TL;DR
This paper introduces Optimsyn, a novel influence-guided optimization framework that refines rubrics for synthetic data generation, improving downstream model performance across various domains without task-specific tuning.
Contribution
It proposes a reinforcement learning approach that uses influence estimation to automatically optimize rubrics based on target model feedback, reducing reliance on expert-crafted heuristics.
Findings
Influence scores effectively measure synthetic data utility for training.
Optimized rubrics lead to consistent performance improvements across domains.

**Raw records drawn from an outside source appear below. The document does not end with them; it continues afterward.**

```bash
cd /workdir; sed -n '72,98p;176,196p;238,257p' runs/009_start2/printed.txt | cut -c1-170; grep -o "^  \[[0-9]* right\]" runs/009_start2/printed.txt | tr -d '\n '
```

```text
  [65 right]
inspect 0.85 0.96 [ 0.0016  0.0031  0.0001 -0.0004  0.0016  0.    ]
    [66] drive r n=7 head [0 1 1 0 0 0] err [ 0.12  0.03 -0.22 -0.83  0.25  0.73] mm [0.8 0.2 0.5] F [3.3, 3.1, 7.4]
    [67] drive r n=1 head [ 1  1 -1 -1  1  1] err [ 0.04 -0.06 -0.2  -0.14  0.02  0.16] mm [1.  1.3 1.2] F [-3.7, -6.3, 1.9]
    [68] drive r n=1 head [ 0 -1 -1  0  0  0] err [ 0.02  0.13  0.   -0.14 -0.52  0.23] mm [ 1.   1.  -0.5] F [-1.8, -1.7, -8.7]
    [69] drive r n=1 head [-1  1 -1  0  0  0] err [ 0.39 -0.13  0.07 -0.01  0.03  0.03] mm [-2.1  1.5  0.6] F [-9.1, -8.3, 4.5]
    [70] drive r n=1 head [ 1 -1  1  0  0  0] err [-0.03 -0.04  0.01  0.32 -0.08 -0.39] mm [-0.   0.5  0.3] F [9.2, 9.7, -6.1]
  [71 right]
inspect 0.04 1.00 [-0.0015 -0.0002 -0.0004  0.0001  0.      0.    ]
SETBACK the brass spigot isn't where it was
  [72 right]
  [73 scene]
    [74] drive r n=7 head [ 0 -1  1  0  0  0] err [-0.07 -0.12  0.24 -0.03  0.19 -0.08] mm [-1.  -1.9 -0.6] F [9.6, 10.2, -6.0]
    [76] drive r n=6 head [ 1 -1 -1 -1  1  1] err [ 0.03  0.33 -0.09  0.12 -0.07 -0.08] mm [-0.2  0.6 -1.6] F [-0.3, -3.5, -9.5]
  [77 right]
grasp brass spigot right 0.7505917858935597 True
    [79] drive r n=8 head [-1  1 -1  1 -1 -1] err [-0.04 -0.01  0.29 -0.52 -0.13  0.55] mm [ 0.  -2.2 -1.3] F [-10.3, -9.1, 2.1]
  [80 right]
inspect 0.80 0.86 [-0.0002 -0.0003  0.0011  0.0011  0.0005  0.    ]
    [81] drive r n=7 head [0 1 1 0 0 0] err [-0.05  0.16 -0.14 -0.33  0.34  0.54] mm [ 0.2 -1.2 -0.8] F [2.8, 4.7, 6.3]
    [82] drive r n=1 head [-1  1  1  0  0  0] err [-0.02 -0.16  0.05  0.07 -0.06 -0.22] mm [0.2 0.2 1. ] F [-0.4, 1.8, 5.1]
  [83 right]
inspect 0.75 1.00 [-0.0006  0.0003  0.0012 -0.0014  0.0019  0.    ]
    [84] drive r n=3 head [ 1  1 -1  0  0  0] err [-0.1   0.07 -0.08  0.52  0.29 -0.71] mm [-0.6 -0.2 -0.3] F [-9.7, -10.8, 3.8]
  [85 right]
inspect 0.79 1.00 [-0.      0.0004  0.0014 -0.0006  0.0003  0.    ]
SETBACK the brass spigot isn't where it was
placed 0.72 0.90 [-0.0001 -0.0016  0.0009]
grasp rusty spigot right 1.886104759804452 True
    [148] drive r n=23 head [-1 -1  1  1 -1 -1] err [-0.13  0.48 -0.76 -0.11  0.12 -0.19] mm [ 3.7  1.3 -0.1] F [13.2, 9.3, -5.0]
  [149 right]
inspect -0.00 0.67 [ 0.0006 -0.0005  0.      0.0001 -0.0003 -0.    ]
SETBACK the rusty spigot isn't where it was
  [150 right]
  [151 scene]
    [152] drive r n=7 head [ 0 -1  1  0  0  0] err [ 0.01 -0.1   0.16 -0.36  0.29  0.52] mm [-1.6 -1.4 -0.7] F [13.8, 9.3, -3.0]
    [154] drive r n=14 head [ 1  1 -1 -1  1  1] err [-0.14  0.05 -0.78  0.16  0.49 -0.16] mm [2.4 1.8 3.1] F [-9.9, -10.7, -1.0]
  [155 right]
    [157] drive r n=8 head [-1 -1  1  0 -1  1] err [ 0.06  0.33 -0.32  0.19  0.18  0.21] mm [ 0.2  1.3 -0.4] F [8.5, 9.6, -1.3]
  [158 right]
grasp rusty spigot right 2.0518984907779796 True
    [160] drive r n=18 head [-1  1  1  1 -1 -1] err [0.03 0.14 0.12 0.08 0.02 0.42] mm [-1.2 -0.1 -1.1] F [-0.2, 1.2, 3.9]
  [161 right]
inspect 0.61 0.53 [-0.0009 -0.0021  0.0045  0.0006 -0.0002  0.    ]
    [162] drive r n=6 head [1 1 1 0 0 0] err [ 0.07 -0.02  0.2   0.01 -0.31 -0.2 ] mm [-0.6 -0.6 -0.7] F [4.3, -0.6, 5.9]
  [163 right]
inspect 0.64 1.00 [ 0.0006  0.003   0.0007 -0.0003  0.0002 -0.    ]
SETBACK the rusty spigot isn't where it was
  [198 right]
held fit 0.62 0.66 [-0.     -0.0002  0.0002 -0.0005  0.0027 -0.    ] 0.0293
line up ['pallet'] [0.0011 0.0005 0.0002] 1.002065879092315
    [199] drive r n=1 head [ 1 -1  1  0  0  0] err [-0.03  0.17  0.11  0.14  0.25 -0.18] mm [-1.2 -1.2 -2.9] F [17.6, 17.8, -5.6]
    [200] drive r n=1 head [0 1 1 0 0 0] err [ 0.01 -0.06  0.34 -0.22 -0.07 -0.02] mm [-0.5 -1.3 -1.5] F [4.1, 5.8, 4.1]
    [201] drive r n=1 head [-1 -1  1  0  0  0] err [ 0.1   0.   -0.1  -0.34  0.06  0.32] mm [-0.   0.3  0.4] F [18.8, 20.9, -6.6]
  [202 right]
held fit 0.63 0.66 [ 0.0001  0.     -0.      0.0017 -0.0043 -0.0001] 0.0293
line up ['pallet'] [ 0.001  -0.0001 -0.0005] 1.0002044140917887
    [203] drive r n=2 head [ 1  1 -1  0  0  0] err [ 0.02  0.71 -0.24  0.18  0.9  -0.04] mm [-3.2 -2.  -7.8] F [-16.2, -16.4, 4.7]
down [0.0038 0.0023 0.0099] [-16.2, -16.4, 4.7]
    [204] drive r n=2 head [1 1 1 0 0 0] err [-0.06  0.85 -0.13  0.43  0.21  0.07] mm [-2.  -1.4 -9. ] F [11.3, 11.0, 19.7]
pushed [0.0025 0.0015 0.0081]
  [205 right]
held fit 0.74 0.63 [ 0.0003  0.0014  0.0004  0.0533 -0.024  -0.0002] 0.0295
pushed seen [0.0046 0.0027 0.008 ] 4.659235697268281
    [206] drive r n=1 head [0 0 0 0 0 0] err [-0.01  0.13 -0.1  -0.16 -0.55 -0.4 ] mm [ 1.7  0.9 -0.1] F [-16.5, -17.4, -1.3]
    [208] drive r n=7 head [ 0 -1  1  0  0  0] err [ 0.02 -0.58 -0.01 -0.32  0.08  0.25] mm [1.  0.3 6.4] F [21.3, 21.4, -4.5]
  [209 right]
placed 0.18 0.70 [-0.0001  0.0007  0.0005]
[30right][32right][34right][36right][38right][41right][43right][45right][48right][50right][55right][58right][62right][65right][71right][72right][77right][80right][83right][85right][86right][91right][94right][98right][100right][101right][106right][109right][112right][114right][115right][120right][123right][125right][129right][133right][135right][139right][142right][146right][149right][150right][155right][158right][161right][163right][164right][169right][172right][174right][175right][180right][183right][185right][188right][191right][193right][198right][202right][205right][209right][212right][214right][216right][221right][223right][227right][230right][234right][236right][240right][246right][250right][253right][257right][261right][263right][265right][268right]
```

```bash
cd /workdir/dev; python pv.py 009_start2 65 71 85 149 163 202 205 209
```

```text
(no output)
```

The framework generalizes well without domain-specific tuning.
Abstract
Large language models (LLMs) achieve strong downstream performance largely due to abundant supervised fine-tuning (SFT) data. However, high-quality SFT data in knowledge-intensive domains such as humanities, social sciences, medicine, law, and finance is scarce because expert curation is expensive, privacy constraints are strict, and label consistency is hard to ensure. Recent work uses synthetic data, typically by prompting a generator over domain documents and filtering outputs with handcrafted rubrics. Yet rubric design is expert-dependent, transfers poorly across domains, and is often optimized through a brittle heuristic loop of writing rubrics, synthesizing data, training, inspecting results, and manually guessing revisions. This process lacks reliable quantitative feedback about how a rubric affects downstream performance. We propose evaluating synthetic data by its training…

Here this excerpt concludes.